Informative Gene Selection for Cancer Classification with Microarray Data Using a Metaheuristic Framework

Pyingkodi M 1,*, Thangarajan R 2
PMCID: PMC5980950  PMID: 29481013

Abstract

Objective:

Cancer diagnosis is one of the most vital emerging clinical applications of microarray data. Due to the high dimensionality, gene selection is an important step for improving expression data classification performance. There is therefore a need for effective methods to select informative genes for prediction and diagnosis of cancer. The main objective of this research was to derive a heuristic approach to select highly informative genes.

Methods:

A metaheuristic approach with a Genetic Algorithm with Levy Flight (GA-LV) was applied for classification of cancer genes in microarrays. The experimental results were analyzed with five major cancer gene expression benchmark datasets.

Result:

GA-LV proved superior to GA and statistical approaches, with 100% accuracy for the dataset for Leukemia, Lung and Lymphoma. For Prostate and Colon datasets the GA-LV was 99.5% and 99.2% accurate, respectively.

Conclusion:

The experimental results show that the proposed approach is suitable for effective gene selection with all benchmark datasets, removing irrelevant and redundant genes to improve classification accuracy.
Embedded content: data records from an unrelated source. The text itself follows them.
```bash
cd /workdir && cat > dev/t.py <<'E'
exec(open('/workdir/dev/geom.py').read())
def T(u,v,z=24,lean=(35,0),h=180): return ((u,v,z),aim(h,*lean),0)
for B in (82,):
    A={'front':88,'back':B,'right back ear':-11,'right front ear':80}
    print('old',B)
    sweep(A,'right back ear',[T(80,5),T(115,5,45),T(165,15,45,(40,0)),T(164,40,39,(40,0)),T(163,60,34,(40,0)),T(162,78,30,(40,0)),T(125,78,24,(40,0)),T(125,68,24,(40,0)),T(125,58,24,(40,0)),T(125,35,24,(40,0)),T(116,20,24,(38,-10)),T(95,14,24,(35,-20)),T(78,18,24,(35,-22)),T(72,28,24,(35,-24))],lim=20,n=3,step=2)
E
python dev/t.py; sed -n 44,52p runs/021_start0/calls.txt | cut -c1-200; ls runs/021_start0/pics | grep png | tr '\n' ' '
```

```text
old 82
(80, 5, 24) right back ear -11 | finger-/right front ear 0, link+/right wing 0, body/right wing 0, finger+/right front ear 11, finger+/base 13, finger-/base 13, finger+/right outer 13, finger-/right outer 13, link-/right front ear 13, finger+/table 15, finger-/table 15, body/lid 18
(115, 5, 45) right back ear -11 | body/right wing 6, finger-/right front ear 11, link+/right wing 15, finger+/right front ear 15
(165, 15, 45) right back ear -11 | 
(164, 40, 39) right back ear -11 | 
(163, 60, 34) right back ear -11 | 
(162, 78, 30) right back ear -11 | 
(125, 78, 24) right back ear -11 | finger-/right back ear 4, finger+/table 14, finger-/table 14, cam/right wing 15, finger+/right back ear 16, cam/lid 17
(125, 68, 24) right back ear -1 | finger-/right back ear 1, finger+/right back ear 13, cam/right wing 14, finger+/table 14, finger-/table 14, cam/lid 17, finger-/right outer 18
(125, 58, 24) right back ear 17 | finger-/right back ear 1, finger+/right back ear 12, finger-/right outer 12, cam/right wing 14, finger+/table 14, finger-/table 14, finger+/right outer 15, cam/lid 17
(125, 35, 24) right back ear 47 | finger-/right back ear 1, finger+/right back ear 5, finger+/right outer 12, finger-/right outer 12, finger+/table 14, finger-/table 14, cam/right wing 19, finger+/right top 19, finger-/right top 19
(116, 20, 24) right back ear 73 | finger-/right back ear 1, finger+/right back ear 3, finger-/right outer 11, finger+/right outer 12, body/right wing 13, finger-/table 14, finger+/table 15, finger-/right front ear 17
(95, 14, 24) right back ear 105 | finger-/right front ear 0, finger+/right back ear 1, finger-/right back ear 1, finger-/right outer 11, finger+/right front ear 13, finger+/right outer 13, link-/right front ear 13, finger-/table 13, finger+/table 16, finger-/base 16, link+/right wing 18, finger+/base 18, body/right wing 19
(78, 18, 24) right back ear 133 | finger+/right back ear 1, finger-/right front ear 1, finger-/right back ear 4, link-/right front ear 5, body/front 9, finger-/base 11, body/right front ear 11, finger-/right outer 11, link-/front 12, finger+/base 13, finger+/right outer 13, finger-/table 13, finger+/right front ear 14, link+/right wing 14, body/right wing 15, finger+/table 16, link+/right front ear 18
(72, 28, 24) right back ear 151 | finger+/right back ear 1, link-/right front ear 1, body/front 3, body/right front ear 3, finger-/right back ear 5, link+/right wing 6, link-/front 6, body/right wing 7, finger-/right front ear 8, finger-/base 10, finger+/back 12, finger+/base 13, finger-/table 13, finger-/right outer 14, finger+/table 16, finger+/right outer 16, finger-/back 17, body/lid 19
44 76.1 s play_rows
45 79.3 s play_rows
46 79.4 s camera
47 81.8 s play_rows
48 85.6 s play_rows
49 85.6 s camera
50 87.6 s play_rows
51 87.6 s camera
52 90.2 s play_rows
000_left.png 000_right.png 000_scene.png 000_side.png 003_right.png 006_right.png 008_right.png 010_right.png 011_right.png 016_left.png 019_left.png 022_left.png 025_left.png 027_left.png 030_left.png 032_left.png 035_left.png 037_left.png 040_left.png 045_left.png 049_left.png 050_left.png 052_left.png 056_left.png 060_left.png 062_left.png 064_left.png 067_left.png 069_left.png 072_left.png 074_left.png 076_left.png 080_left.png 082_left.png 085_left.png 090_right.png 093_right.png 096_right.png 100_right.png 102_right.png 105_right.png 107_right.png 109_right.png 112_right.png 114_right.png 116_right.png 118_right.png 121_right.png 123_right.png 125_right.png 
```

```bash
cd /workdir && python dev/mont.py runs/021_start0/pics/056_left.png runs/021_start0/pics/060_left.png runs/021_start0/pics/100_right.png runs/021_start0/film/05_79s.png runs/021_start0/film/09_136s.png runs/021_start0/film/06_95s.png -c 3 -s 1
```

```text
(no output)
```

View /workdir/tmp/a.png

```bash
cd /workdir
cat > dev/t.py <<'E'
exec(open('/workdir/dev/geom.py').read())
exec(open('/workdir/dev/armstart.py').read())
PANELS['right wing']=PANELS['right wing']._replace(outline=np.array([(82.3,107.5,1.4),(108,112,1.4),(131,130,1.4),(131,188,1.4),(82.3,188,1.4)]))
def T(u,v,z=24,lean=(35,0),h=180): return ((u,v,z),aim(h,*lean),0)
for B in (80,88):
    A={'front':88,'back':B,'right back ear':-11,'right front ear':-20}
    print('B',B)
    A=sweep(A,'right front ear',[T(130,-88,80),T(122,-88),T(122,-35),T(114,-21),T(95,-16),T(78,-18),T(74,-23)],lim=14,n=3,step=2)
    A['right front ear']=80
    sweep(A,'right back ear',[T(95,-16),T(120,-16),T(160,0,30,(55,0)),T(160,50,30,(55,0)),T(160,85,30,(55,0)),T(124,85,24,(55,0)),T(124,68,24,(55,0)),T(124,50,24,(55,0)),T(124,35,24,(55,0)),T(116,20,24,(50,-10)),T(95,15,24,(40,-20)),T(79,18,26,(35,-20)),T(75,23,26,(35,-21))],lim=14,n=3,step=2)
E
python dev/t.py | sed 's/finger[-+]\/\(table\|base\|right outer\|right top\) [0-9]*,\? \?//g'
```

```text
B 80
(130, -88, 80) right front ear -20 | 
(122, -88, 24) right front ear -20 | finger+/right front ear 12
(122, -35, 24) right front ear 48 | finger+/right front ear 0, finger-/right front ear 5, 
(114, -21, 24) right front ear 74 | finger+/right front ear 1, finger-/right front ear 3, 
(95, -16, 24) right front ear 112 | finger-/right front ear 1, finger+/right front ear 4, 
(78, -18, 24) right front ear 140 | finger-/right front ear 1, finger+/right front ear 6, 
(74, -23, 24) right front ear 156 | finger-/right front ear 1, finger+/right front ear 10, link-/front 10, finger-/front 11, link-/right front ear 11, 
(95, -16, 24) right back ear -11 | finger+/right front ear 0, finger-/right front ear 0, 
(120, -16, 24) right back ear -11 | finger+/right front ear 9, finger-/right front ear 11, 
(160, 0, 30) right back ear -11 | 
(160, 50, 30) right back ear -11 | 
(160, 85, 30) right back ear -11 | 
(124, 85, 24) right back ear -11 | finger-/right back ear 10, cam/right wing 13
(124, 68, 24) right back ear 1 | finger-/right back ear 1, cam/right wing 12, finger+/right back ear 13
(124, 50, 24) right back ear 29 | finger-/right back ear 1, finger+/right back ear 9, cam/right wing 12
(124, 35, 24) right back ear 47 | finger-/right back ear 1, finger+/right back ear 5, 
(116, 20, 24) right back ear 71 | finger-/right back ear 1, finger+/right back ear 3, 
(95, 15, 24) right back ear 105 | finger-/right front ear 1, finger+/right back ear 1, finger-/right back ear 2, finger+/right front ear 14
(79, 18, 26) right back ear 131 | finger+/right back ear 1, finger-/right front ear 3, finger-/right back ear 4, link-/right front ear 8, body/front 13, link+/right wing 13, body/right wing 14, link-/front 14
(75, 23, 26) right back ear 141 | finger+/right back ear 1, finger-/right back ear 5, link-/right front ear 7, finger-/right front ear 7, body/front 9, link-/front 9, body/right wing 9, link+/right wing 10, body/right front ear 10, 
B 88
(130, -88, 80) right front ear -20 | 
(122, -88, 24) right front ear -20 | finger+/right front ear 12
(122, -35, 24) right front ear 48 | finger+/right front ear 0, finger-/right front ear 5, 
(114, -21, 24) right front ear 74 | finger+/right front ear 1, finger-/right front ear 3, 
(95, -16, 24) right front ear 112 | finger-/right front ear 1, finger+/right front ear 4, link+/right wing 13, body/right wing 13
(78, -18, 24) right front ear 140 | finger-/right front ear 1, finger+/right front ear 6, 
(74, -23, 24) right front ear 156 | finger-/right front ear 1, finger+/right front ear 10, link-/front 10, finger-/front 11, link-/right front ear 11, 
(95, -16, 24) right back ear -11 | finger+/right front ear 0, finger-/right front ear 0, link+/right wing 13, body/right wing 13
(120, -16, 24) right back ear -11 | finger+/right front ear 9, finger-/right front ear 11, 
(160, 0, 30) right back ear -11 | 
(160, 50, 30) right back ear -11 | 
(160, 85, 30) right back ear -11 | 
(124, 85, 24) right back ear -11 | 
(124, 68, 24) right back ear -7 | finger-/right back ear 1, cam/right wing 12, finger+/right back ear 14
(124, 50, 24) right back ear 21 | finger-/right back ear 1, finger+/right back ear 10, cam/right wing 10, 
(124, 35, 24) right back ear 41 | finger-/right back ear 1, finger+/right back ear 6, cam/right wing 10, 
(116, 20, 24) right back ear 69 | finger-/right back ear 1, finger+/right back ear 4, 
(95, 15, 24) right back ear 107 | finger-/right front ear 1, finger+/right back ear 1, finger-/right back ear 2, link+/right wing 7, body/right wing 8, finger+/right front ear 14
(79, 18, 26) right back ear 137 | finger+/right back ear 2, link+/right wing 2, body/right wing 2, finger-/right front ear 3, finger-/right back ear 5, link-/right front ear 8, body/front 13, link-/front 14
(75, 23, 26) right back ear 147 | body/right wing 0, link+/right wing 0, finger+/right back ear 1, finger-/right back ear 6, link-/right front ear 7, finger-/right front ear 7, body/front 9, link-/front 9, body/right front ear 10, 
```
Keywords: Cancer diagnosis, gene treatments, genomics, gene expression data-genetic algorithm-classification

Introduction

Recent and rapid growth in DNA microarray technology help the researchers to analyze the expression of thousand of genes in a single experiment quickly and in an efficient manner (Shalon et al., 1996; Balamurugan et al., 2017). Gene expression profiling by microarray method has appeared as a capable technique for classification and diagnostic prediction of cancer. A typical Deoxyribonucleic acid (DNA) microarray analysis involves a multi-step procedure: Specific genes are represented by fabrication of microarrays which has properly designed oligonucleotides; hybridization of cDNA populations onto the microarray; scanning hybridization signals and image analysis; transformation and normalization of data; and analyzing data to detect differentially expressed genes as well as the sets of genes that are co regulated (BilBan et al., 2009). However, microarray dataset suffers from the curse of dimensionality, the limited number of samples, and the irrelevant and noise genes, all of which make the classification task for a given sample more challenging (Balamurugan et al., 2016).

Classification is an important task in machine learning (Cho and Won, 2003). Without prior knowledge, it’s hard to determine which genes are useful. Therefore, a large number of genes are usually introduced into the dataset, including relevant, irrelevant and redundant genes. However, irrelevant and redundant genes are not useful for classification. As such, effective methods of selecting genes for cancer are critically necessary. Gene selection process aims to select the minimum number of relative and informative genes that are more predictive in classification process. The gene selection uses an optimization algorithm to select a subset of the genes, which has the most classification information, from the original gene microarray data (Pyingkodi and Thangarajan, 2017). The most commonly used gene selection methods can be divided in to filter, wrapper, and embedded ones. The optimal gene selection problem is considered as NP-hard problem. Therefore, it is better to use heuristic approaches such as bio-inspired evolutionary algorithms in order to solve this problem. In this work, we propose a new method, which couples Genetic Algorithm (GA) with Levy Flight approach, to select gene subset from cancer microarray data.

Materials and methods

Problem statement

The most important task in computation biology is selecting informative genes or combinations of genes with a high prognostic potency from the microarray data for cancer classification (Yuanyuan et al., 2017). The biggest issue in gene expression data is its high curse dimensionality. It contains huge number of genes (rows) and a small number of samples (columns). There is a need for selection methods to select significant genes for disease prediction and diagnosis. From the large dataset, feature selection is a Non-deterministic Polynomial-time hard (NP-hard) problem (Momiao et al., 2001; Premalatha et al., 2017). It involves finding a subset of the original features so that a classifier built with this subset would perform better than a classifier built from the entire set of features. Feature or gene selection methods remove irrelevant and redundant features to improve the classification accuracy.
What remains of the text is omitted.